Line maintenance is carried out on aircraft daily, usually in between flights or overnight, and includes minor repairs or modifications and visual inspections.

Mr Strambi said the restructure would assist in making Qantas maintenance facilities in Australia more competitive.

"Qantas has an outstanding track record in aircraft maintenance, and our commitment to setting a global standard for safety and quality in airline maintenance will never change," Mr Strambi said.

Affected staff would be offered assistance to relocate to Brisbane, or redeployment to other roles at the company, he said.
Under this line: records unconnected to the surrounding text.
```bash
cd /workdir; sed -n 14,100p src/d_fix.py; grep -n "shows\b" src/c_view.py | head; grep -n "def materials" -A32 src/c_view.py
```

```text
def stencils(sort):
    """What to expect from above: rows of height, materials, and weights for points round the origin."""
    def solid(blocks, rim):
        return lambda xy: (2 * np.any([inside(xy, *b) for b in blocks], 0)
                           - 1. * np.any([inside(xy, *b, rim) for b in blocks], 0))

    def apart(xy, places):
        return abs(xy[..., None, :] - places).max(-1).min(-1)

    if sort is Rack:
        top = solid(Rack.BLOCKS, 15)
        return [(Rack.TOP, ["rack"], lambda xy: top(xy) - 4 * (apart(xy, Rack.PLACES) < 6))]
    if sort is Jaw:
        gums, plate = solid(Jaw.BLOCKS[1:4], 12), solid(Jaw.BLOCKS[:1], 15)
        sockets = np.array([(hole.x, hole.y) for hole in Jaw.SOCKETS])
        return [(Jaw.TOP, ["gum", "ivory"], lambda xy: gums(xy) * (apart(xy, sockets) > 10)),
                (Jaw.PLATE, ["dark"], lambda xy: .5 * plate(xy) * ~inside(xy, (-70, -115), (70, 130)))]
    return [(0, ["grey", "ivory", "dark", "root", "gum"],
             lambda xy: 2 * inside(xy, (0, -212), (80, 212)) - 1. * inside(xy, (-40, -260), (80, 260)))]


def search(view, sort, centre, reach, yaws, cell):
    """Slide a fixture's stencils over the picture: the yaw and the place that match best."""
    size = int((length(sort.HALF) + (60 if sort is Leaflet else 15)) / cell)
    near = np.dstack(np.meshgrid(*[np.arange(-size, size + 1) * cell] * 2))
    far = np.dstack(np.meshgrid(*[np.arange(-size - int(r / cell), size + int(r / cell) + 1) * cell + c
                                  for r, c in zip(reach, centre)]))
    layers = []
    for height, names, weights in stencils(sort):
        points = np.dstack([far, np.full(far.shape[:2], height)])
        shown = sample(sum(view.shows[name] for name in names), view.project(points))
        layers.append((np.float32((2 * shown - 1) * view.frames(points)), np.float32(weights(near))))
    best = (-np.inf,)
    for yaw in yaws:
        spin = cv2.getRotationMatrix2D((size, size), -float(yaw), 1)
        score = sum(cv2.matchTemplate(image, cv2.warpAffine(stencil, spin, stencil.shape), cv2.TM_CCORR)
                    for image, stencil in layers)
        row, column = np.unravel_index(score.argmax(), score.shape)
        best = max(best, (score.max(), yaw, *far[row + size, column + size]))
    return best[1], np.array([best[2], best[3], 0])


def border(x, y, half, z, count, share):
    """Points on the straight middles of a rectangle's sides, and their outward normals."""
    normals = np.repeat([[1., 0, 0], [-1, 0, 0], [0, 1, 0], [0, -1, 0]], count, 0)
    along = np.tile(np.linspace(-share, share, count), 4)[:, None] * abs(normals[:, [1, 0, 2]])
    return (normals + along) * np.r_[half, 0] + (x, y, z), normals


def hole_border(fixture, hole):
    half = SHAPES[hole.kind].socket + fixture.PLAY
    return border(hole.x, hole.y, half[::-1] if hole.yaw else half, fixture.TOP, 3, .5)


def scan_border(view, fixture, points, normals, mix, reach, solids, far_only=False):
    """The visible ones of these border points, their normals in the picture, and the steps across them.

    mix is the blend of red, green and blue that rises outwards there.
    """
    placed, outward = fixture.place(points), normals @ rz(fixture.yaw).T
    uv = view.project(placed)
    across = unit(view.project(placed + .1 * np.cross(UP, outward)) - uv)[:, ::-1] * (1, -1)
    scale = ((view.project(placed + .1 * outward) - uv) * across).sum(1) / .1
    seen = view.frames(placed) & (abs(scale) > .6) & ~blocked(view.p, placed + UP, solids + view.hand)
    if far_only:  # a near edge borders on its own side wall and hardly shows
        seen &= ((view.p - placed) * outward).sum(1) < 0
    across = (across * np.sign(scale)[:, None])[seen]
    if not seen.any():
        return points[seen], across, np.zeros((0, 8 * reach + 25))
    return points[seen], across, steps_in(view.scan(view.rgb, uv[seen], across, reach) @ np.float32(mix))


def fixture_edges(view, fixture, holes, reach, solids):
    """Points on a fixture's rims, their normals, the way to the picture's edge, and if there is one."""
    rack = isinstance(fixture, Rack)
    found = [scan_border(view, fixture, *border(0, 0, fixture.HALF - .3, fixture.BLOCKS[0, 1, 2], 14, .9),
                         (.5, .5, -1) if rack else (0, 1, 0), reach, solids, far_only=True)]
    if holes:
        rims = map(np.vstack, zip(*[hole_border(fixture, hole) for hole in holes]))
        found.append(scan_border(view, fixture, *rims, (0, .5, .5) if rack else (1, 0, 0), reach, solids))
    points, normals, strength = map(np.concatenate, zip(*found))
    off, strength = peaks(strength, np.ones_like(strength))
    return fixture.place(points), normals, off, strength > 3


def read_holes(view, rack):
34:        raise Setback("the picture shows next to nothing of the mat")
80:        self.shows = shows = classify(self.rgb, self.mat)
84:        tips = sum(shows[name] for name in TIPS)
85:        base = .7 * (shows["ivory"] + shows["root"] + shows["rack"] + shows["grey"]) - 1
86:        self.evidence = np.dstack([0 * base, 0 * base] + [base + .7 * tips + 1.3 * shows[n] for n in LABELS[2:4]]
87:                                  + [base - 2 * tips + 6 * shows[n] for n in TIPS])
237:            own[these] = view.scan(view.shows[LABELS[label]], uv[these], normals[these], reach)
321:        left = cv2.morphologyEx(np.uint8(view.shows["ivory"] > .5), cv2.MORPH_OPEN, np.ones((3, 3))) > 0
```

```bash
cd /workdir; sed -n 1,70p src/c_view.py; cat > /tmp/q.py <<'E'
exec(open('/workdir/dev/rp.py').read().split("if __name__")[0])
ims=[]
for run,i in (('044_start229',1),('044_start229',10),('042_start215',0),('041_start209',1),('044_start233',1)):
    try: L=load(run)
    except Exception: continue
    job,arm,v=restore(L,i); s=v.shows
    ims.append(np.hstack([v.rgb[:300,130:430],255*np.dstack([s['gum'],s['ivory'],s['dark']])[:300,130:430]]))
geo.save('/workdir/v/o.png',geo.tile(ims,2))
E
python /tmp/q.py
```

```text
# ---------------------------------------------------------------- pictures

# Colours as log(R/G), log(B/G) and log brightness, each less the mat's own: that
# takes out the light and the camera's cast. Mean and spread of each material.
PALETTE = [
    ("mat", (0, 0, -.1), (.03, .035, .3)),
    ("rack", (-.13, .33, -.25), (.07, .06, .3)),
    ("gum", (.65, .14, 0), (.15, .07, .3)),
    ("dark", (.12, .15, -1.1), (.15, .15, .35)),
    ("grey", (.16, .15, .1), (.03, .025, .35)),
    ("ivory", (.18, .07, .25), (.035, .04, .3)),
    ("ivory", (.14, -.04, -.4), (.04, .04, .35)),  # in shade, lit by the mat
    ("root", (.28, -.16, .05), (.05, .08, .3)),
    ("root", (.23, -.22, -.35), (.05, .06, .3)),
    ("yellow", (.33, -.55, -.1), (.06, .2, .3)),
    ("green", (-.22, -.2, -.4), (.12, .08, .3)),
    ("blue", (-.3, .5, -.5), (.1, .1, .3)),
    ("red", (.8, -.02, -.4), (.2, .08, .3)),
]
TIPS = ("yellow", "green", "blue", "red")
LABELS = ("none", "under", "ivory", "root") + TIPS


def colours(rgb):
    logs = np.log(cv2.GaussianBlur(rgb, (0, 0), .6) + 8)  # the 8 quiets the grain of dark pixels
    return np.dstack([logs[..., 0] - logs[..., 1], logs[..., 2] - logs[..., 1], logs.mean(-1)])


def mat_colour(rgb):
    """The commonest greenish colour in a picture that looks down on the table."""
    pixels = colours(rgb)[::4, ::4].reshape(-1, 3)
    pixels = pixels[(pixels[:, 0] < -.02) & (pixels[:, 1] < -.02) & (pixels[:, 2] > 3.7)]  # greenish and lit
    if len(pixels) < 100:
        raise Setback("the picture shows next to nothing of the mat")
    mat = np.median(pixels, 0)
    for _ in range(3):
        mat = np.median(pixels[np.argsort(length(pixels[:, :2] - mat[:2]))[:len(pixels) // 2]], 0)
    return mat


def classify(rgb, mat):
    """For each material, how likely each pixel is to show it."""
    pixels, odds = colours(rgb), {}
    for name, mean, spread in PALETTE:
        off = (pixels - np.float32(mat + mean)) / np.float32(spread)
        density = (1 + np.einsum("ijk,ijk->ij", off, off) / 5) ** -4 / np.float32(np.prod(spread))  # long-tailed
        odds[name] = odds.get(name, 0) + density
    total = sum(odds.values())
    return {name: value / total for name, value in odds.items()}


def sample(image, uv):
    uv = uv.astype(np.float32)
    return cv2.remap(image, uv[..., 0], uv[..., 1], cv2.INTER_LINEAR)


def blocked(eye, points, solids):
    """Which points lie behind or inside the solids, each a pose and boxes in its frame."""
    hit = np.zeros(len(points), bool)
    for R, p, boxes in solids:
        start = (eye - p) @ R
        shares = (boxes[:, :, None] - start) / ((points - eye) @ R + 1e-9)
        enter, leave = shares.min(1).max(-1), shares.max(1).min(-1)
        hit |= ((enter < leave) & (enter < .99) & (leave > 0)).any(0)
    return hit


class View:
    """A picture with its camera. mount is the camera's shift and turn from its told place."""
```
Australian Workers' Union Victorian secretary Cesar Melhem urged Qantas to make every effort to redeploy those losing their jobs at Avalon.

"These are highly-skilled aviation mechanical engineers who have worked to help build the Qantas reputation for safety," Mr Melhem said in a statement.

"It is unthinkable that they are cast aside in this way."

At the same time as the 400 jobs were being cut, Qantas said it was adding up to 120 positions at its Brisbane maintenance facility as work was transferred from the airline's Tullamarine site in Melbourne, which closed in August.

The airline said it had already added 100 positions in Brisbane since May.

Qantas has said previously it planned to eventually consolidate all its heavy maintenance work for Boeing 737, 767 and Airbus A330 aircraft on one site.

Brisbane was regarded the most likely option given recently announced plans to spend $30 million on upgrading the heavy maintenance facility, leaving Avalon to be eventually shut down.

Thursday's announcement was the latest round in a series of job cuts at Qantas.

In May, Qantas said it was closing its heavy maintenance facility at Tullamarine in Victoria, with the loss of 422 jobs.

Qantas and its partner Lufthansa also confirmed in July its joint-venture engine workshop at Tullamarine would close, impacting 164 jobs.

Qantas closed down two cents at $1.28.